Miller: He was the head of the entire Manhattan Project.

Andre: He was, he was. But we had Matthias here and from all accounts, Matthias was also a very methodical man, but a very likable man who made sure that things got done the way they were supposed to get done, but that people weren’t lost in the process.

Now, of course, my favorite person to talk about is Leona Woods Marshall, at the time. Later on, she marries Doctor Libby after she divorces Marshall. But when she was here, she called herself a babysitter of the reactor. In just a little while, we’ll take a walk into the control room, and I’d love to tell you a little bit more about her because she was here the day the reactor came up to power or went critical for the very first time. And she was confident, but yet also in awe of the entire process.
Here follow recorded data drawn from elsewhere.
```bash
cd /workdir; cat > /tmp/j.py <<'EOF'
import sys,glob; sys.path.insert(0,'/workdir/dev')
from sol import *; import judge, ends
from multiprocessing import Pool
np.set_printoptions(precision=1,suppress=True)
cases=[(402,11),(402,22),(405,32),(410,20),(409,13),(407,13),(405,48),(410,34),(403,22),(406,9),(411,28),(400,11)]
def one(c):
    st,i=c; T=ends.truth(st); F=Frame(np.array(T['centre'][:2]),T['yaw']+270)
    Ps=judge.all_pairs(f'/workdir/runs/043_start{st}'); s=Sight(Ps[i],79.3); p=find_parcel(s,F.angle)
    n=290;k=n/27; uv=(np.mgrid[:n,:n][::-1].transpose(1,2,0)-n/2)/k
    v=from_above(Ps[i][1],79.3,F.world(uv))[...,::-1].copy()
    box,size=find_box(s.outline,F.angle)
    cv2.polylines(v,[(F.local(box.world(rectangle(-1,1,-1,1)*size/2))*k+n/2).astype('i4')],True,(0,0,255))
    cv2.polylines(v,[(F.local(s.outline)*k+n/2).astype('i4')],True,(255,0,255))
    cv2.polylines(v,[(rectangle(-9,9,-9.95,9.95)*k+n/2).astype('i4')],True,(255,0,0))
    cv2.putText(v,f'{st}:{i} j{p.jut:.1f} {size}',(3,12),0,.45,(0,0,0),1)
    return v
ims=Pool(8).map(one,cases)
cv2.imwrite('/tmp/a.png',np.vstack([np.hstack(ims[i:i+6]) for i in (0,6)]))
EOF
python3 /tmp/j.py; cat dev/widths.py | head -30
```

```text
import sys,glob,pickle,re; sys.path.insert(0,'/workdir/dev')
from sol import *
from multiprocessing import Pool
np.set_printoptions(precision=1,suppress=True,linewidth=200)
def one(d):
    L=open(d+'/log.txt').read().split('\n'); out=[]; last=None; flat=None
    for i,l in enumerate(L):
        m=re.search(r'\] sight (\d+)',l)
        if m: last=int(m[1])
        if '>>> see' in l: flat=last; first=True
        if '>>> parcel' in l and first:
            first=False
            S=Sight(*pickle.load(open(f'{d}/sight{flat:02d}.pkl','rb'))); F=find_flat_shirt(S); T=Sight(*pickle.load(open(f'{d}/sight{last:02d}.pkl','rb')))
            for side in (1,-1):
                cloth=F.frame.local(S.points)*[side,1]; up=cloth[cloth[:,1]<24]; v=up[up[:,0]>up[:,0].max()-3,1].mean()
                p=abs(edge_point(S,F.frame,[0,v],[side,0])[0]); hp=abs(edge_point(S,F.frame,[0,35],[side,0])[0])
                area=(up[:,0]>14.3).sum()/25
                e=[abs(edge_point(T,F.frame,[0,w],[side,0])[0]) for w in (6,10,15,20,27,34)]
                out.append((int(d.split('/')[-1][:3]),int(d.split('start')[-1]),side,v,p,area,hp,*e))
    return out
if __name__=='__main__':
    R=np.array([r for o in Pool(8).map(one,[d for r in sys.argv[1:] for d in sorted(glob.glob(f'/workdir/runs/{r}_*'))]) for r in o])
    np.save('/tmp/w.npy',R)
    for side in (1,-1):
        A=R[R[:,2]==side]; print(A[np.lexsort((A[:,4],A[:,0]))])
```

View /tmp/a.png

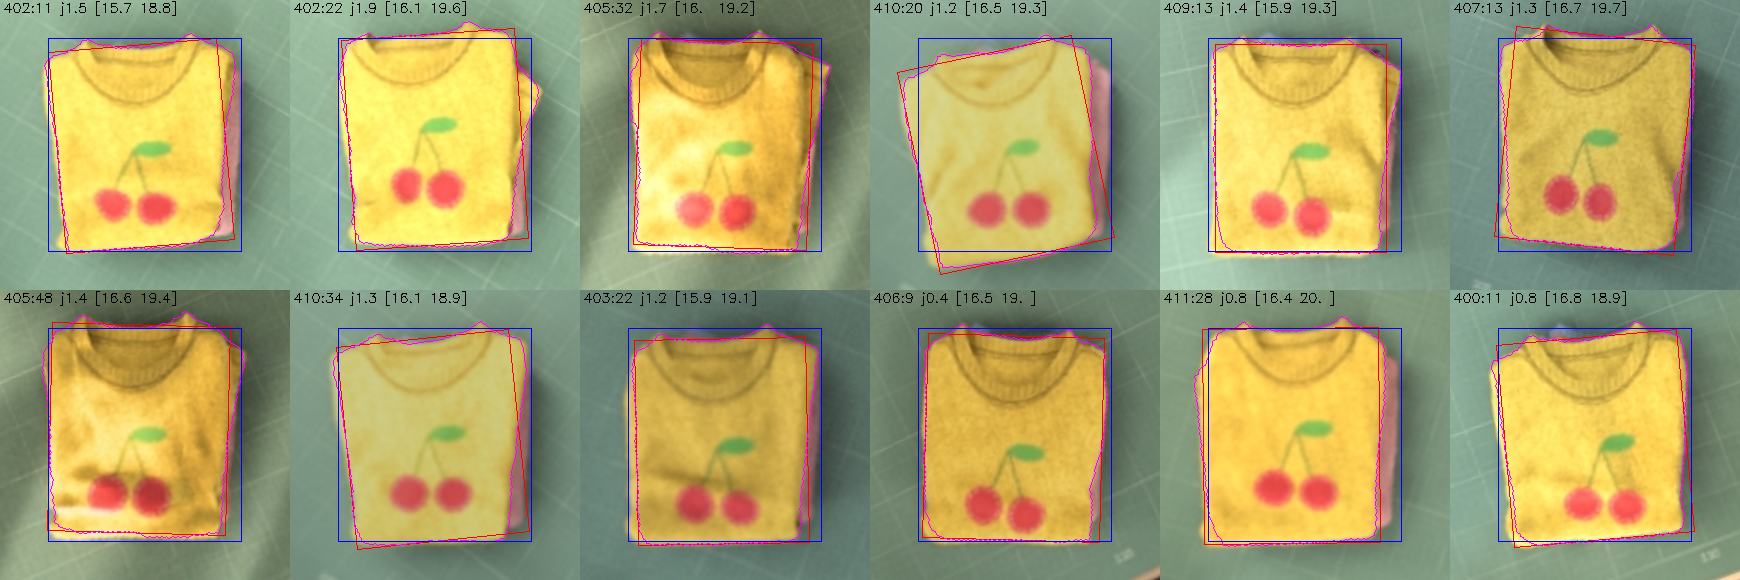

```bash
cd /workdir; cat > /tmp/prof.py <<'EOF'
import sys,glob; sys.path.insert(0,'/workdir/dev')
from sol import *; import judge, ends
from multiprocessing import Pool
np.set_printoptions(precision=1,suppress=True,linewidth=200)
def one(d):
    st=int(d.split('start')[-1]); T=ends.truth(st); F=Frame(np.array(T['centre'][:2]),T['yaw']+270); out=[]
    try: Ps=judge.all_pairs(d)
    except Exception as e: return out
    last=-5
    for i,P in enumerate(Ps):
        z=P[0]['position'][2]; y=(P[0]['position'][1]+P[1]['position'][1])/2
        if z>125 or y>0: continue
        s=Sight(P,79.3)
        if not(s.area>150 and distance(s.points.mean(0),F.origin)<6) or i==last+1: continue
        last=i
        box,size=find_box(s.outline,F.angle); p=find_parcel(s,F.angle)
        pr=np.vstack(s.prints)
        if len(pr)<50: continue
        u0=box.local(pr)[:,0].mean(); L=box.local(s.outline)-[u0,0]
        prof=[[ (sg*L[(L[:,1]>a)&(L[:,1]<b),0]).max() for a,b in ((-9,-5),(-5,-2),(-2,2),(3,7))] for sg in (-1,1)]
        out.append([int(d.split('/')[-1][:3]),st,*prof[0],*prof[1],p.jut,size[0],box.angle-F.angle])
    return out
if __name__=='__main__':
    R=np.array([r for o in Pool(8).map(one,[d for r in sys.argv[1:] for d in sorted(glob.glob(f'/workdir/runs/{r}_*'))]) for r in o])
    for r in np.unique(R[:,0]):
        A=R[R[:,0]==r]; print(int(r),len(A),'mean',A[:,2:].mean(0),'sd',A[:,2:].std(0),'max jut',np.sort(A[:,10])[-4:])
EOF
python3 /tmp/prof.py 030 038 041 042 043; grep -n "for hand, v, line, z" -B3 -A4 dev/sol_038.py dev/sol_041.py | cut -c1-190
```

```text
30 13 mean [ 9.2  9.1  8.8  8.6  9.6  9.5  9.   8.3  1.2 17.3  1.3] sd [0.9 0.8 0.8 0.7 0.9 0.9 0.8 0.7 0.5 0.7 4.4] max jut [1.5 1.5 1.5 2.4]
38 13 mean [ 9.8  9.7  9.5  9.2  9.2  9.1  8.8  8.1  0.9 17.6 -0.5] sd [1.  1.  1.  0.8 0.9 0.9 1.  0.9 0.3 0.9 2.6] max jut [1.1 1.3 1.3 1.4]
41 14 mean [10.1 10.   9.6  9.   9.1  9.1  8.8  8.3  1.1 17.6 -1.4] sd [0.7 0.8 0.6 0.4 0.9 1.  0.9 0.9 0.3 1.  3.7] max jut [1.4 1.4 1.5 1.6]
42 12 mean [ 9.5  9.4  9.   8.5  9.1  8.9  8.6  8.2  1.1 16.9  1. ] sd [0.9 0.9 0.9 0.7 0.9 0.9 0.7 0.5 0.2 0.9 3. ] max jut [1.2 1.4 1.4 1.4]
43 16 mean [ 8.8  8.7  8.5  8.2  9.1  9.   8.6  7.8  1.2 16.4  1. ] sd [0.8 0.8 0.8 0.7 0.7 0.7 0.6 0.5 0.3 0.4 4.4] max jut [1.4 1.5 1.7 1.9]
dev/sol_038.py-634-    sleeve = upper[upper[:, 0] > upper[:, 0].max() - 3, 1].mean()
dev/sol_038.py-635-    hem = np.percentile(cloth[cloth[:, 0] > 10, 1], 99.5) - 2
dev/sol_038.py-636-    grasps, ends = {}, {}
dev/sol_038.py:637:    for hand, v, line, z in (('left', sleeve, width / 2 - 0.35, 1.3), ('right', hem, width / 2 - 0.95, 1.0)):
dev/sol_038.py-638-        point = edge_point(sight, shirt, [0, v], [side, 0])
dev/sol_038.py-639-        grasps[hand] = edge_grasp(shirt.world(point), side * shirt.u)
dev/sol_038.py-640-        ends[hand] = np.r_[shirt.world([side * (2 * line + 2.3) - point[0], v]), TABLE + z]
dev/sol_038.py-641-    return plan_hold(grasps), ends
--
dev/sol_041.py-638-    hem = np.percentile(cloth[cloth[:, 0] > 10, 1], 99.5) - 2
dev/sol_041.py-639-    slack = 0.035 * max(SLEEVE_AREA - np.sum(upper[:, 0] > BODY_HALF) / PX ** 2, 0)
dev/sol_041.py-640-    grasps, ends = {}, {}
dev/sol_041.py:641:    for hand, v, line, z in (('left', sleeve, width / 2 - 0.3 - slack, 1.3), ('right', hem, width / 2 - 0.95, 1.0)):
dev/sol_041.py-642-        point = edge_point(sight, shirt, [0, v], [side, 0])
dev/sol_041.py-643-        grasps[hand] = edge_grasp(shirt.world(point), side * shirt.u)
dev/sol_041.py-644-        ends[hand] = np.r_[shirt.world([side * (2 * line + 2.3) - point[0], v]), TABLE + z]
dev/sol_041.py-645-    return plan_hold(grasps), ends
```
Miller: Should we see the control room?

Andre: Sure. We’re on our way to the control room and on the way there, there’s a little poster of Leona. You have to consider the times. Back at that time frame, they couldn’t even conceive that a woman would be working here. So they didn’t have a women’s restroom facility. When Leona wrote her book called “The Uranium People,” she was pretty casual about the whole thing. She said, “They didn’t need to give me a restroom. I could just go out the back door, there’s 10,000 sagebrush. I can just go back there.” But fortunately for her, the government decided she really did need a restroom and they refurbished one of the men’s rooms.

So now we’re entering the control room and the first thing that hits you here is there are so many knobs, dials, and it just has this real industrial feel. You wonder how can anybody know what all of these are for?

Miller: You also hope that they do know. [Laughter]

Andre: Exactly.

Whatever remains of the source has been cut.